Blood marker may predict the spread of prostate cancer
Researchers report finding a new blood biomarker that enables close to 98% accuracy in predicting the spread of prostate cancer to regional lymph nodes.
When cancer spreads beyond a solid tumor, it often does so at a microscopic level that typically cannot be identified by conventional imaging methods such as CT scans. The new blood test measures levels of endoglin, a plasma biomarker that has been previously shown to predict the spread of colon and breast cancer. In this study, researchers concluded for the first time that endoglin could help predict whether a patient’s prostate cancer would spread beyond the solid tumor site into their lymph nodes.

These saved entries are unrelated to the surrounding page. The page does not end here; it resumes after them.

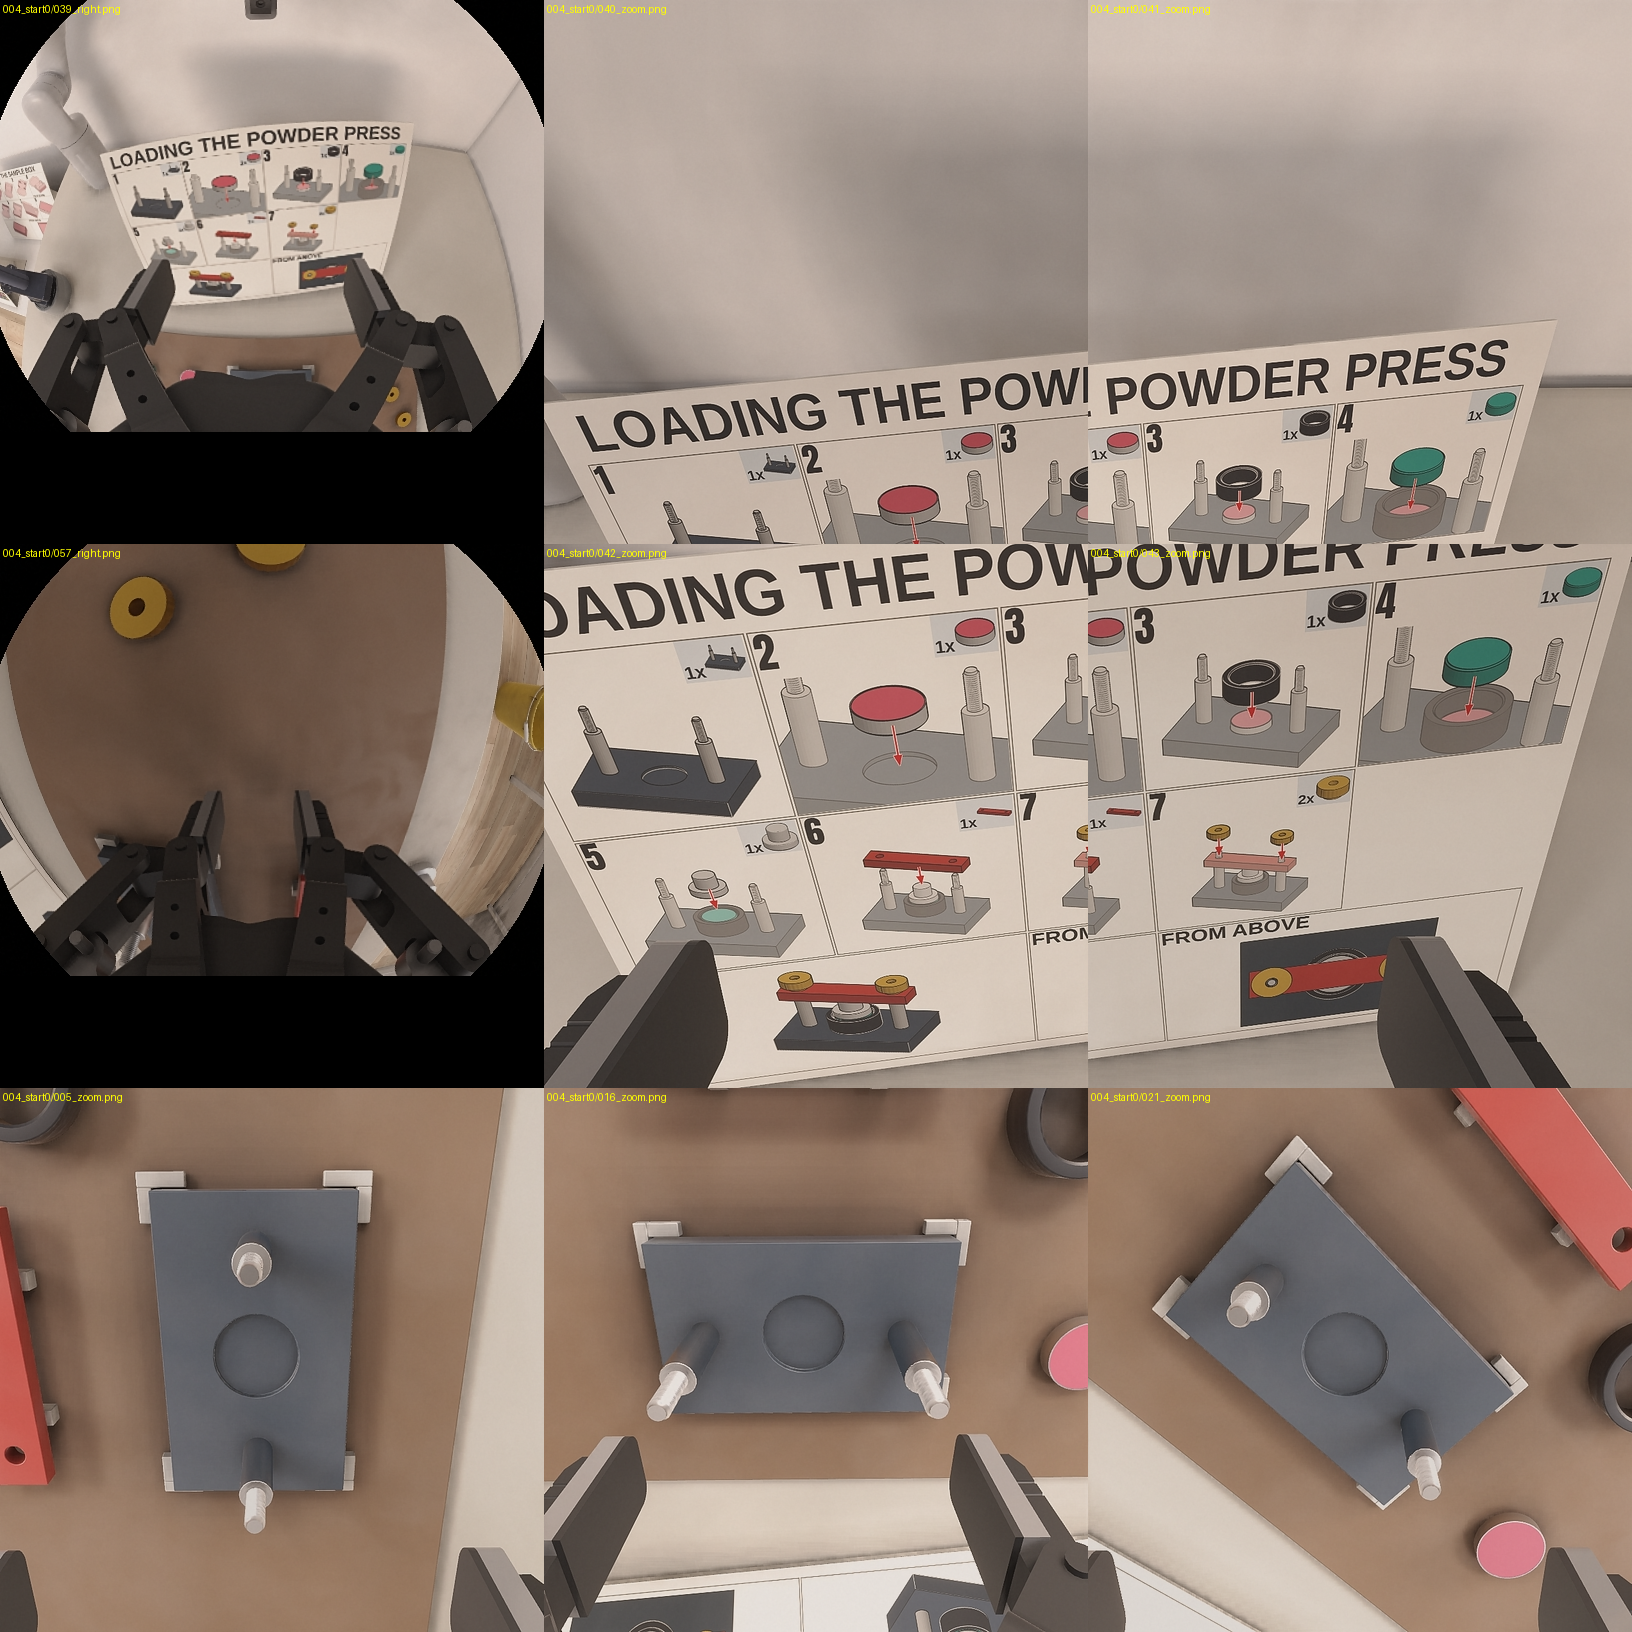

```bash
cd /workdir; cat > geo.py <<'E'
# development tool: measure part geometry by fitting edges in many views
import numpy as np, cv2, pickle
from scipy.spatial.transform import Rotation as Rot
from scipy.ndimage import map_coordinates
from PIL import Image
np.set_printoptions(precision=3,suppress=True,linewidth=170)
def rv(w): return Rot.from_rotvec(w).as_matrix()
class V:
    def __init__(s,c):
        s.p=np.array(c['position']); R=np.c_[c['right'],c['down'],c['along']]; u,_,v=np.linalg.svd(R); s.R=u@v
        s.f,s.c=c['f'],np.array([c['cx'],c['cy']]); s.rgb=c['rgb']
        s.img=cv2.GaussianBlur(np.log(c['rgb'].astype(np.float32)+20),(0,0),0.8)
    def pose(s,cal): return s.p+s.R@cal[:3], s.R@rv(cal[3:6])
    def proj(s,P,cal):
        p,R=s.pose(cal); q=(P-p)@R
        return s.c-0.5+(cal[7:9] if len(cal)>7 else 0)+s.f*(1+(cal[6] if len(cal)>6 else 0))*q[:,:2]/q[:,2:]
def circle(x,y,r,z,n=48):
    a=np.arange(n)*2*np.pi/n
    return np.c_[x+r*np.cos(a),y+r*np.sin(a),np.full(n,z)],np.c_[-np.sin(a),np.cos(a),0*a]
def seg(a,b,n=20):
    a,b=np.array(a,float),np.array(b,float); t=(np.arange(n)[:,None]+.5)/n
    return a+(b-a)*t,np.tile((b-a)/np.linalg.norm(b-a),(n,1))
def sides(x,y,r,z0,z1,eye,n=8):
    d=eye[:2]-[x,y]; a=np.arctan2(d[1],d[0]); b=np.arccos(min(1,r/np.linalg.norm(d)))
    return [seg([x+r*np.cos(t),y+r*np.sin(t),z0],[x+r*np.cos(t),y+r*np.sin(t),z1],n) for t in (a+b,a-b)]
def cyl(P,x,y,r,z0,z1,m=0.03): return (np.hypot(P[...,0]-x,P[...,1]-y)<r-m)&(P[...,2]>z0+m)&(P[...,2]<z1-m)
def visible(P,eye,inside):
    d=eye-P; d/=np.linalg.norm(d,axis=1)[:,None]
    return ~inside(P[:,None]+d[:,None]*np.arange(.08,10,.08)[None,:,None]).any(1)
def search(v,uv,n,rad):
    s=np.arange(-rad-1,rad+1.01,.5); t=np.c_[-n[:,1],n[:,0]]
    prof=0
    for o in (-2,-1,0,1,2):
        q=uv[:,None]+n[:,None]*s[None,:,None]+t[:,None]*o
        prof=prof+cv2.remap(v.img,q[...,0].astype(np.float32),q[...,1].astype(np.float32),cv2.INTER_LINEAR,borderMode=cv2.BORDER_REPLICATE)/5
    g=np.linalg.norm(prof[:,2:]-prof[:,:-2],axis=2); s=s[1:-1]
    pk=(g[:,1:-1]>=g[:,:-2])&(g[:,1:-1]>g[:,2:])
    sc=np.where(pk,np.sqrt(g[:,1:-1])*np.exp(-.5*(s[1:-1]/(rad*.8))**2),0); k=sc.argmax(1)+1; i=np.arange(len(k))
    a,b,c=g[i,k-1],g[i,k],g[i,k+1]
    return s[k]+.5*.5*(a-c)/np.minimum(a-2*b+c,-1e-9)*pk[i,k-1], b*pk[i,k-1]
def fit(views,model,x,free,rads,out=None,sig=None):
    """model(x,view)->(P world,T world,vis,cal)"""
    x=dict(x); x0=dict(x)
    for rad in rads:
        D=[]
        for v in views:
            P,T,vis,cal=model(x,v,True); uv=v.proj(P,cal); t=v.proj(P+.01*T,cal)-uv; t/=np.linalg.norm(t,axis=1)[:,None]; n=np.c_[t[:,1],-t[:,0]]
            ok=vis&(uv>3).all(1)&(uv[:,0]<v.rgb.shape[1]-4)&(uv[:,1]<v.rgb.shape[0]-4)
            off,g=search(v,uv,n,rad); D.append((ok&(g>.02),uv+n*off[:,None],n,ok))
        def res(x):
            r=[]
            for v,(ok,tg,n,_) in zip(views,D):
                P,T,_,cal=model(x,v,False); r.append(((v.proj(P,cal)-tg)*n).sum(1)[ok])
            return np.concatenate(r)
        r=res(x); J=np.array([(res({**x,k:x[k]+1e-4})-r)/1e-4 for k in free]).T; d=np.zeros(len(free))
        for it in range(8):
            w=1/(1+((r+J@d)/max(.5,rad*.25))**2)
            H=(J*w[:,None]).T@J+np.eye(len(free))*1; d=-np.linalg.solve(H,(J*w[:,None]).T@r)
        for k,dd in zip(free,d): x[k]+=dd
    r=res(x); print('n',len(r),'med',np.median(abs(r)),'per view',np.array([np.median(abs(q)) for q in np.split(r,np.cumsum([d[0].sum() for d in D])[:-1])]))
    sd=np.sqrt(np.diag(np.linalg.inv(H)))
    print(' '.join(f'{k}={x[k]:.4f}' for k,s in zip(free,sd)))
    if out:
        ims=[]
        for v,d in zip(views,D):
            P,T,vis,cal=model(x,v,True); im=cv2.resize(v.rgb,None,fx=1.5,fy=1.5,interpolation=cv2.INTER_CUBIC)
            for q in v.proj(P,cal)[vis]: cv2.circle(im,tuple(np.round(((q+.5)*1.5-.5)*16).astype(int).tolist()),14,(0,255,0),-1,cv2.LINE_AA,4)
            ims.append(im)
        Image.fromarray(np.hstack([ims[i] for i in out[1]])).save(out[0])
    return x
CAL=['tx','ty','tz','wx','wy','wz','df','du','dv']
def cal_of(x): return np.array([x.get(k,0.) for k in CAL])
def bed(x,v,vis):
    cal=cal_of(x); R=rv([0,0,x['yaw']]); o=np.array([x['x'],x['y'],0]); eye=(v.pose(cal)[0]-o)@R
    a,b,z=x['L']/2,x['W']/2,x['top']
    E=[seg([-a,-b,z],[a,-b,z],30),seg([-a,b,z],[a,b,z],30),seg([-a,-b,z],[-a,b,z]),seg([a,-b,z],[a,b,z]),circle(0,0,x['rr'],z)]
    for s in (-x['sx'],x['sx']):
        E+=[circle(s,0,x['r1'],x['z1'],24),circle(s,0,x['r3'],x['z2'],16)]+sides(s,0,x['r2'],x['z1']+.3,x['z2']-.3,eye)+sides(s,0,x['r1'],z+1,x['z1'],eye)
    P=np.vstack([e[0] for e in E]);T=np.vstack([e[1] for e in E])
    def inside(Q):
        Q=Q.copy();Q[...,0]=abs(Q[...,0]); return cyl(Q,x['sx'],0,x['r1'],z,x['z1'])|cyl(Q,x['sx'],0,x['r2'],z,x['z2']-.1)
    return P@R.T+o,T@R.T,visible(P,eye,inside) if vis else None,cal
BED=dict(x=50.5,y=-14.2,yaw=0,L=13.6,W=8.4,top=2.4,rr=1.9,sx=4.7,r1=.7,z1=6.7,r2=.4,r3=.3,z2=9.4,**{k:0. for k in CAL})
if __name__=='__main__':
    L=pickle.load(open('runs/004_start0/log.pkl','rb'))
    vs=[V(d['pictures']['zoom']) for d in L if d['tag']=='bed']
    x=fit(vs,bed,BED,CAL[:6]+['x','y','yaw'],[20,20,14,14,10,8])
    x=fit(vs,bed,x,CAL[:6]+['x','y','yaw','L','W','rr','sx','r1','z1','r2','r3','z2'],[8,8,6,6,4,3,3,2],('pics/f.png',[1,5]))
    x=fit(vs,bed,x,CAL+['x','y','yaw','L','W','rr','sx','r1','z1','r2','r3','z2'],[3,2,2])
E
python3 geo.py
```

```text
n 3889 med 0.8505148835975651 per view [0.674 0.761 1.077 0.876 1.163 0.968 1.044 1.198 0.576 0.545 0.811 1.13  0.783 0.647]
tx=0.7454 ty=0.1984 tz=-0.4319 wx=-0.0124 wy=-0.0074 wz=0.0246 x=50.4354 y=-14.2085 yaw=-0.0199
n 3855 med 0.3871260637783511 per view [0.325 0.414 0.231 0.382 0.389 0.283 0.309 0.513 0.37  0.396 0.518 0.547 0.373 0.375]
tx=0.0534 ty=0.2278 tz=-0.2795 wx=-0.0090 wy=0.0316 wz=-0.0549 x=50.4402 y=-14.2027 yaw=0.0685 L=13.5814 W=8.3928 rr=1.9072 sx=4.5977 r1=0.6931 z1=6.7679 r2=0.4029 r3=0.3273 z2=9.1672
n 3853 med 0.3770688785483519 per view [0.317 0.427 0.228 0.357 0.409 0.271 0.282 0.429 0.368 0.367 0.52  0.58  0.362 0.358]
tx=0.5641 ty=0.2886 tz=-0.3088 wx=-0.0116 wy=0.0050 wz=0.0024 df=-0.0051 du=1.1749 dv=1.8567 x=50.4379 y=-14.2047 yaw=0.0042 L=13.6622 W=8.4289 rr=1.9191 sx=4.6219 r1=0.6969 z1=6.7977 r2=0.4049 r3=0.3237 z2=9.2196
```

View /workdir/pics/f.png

“For prostate cancer, we have hit the limit of our ability to classify risk in these patients before initial surgery. We currently use prostate specific antigen, Gleason grade and a rectal exam, but the predictive value of those three tests is inadequate for predicting what cancers will spread. Conventional imaging modalities used for clinical staging in prostate cancer are inadequate to detect small but clinically significant lymph node metastases.” said study author Shahrokh F. Shariat, MD, chief urology resident at the University of Texas Southwestern Medical Center.
This study is published in the March 1 issue of Clinical Cancer Research, a journal of the American Association for Cancer Research.